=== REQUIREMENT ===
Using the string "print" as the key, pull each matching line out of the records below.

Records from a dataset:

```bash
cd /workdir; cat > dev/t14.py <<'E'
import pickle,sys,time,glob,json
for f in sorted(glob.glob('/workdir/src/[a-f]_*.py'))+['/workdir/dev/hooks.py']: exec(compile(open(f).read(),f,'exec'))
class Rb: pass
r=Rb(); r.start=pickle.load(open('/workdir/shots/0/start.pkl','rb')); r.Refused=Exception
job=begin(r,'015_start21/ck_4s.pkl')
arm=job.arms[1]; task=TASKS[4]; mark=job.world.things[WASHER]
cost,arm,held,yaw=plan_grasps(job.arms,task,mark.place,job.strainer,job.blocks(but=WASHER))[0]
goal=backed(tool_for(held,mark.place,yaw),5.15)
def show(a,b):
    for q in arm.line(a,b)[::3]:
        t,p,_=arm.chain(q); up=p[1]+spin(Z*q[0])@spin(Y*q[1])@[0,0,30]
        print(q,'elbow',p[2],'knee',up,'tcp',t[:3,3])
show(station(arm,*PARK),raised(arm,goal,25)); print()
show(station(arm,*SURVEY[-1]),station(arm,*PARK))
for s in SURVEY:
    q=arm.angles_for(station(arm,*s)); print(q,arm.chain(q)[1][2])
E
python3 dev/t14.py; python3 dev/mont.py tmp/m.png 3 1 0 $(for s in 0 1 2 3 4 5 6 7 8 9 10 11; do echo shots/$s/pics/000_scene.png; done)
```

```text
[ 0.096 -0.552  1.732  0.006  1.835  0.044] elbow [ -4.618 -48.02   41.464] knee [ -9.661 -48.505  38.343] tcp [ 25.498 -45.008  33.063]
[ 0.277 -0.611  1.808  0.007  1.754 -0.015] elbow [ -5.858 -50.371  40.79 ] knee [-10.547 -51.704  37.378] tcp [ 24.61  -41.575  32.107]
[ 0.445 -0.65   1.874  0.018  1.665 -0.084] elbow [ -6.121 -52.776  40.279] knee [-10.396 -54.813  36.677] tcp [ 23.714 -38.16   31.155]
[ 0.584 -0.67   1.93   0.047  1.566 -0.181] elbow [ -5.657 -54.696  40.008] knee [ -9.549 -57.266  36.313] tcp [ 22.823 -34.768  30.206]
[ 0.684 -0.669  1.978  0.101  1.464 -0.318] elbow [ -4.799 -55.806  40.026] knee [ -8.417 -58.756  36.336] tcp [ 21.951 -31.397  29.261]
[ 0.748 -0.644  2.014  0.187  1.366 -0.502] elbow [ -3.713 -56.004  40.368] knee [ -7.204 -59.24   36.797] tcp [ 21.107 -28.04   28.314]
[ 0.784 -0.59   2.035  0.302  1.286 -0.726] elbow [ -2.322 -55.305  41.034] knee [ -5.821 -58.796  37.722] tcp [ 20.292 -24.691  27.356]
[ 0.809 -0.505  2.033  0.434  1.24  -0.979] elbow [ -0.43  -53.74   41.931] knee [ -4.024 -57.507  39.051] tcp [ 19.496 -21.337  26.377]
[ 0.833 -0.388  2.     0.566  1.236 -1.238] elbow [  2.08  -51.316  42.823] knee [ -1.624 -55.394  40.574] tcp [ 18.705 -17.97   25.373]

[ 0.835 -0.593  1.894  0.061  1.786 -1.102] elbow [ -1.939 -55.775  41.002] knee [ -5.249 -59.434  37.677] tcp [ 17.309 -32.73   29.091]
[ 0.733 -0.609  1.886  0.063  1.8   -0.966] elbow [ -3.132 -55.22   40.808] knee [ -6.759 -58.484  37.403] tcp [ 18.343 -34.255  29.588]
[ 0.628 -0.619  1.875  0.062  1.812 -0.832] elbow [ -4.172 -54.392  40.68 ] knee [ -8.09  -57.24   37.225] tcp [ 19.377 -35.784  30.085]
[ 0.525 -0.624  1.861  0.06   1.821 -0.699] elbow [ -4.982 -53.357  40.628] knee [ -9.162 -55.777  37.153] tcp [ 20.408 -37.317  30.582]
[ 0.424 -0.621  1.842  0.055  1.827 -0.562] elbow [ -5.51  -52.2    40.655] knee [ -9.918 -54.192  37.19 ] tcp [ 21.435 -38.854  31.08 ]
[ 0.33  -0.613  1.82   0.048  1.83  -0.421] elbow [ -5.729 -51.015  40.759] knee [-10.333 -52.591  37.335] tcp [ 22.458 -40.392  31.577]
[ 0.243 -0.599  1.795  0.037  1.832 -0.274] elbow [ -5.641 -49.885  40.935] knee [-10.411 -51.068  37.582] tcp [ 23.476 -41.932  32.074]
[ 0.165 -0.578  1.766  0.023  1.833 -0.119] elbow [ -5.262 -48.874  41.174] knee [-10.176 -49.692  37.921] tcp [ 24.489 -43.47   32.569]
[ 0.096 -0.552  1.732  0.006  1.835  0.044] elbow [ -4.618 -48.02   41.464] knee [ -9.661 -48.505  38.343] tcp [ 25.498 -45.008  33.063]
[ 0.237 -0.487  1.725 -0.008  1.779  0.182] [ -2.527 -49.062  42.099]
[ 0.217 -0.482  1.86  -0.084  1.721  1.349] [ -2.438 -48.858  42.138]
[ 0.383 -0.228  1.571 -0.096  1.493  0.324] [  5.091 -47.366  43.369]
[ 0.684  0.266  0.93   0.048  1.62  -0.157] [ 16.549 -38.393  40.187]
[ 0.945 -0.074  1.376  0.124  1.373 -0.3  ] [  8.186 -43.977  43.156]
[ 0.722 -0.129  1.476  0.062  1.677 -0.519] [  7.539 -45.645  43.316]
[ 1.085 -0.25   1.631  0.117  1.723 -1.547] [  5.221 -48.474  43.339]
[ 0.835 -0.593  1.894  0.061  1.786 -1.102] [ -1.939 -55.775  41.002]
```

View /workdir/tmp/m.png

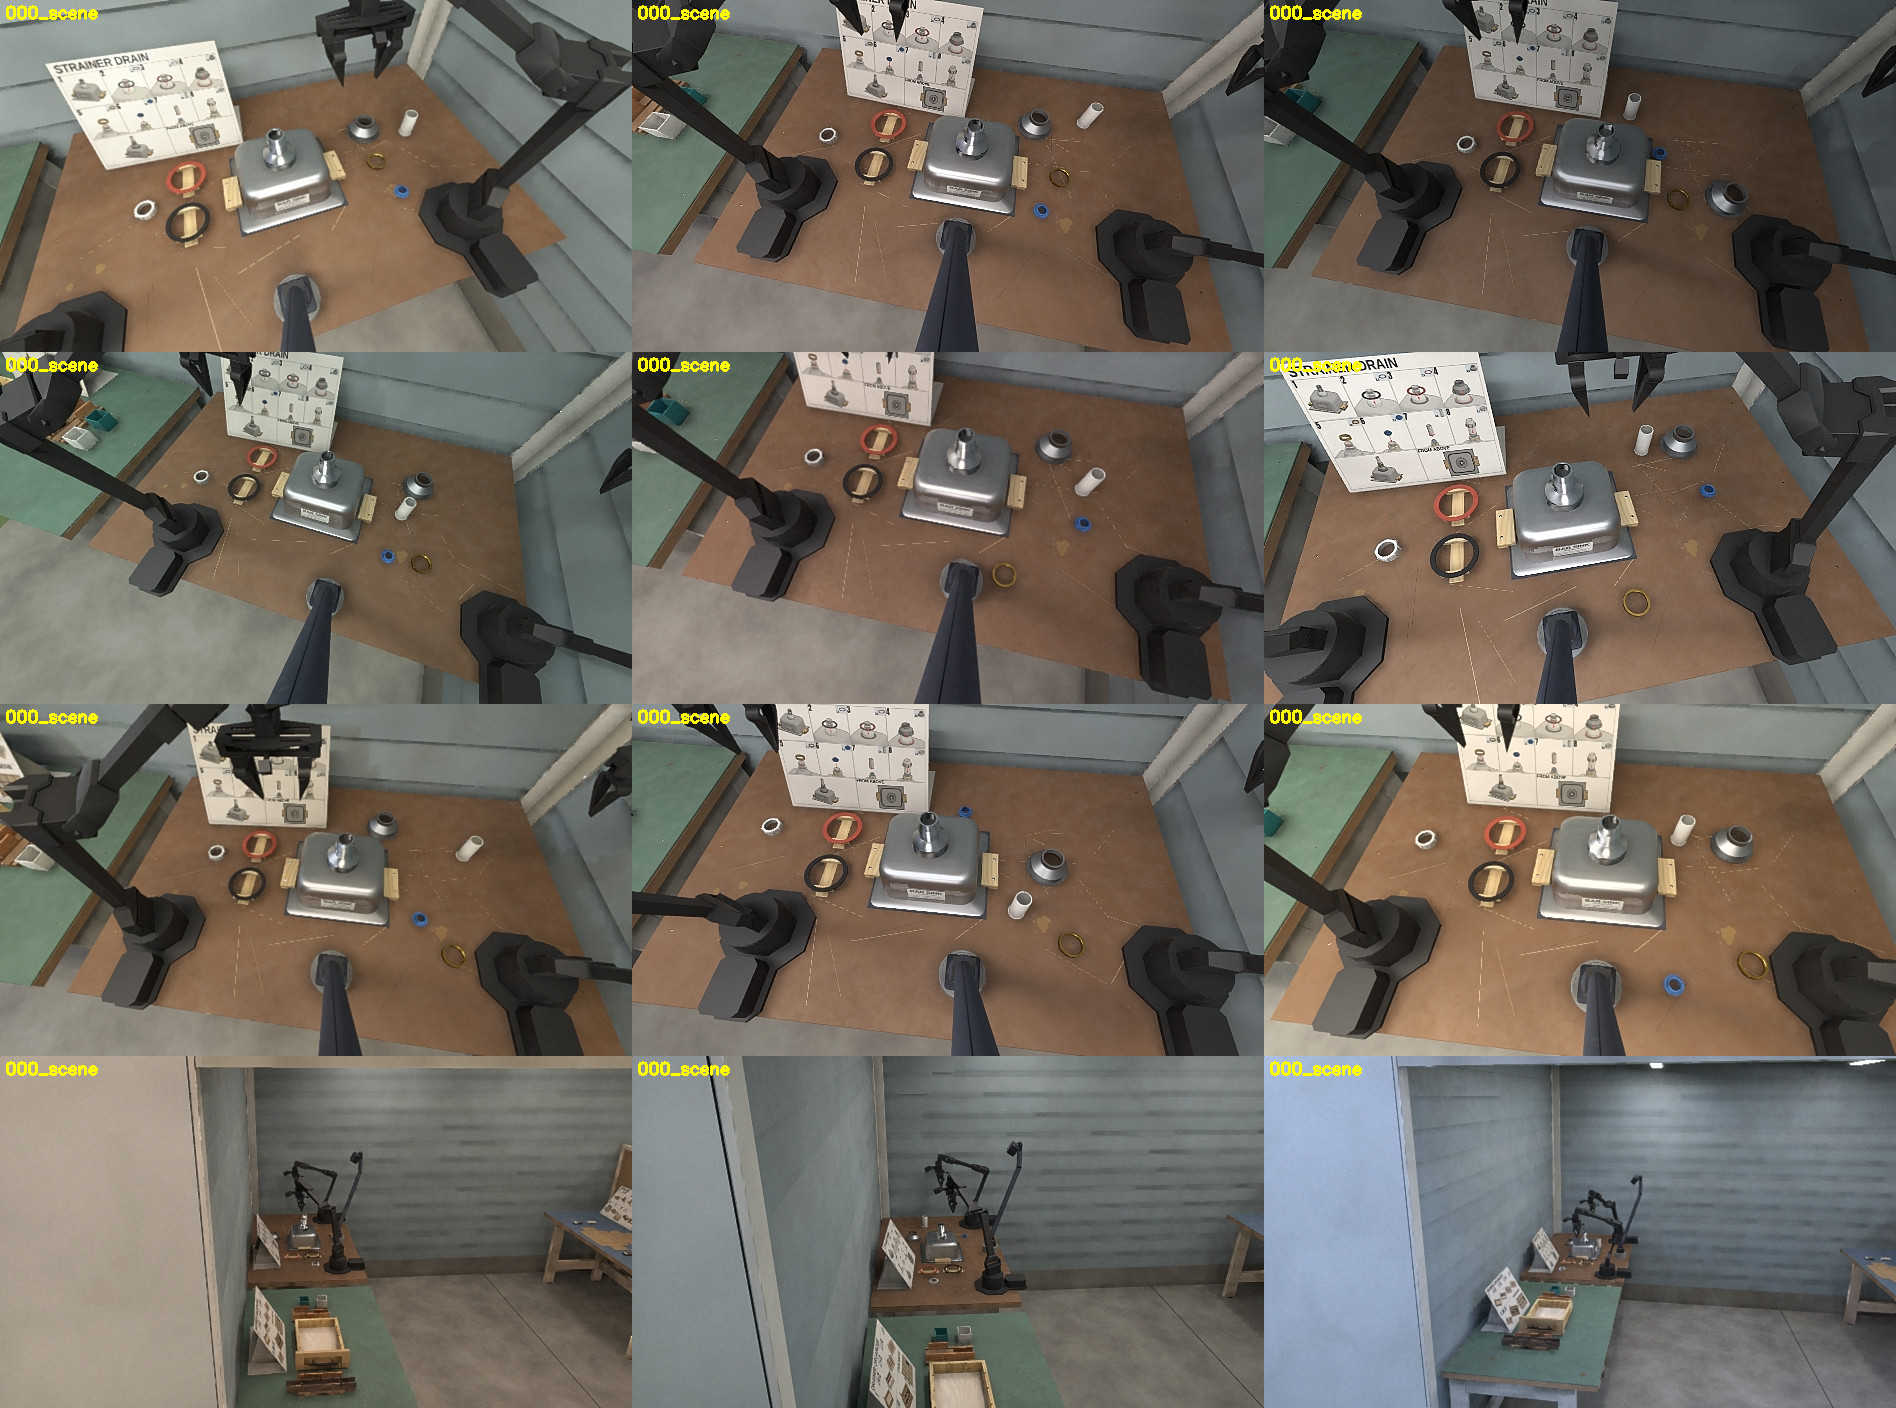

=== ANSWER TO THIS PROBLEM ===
        print(q,'elbow',p[2],'knee',up,'tcp',t[:3,3])
show(station(arm,*PARK),raised(arm,goal,25)); print()
    q=arm.angles_for(station(arm,*s)); print(q,arm.chain(q)[1][2])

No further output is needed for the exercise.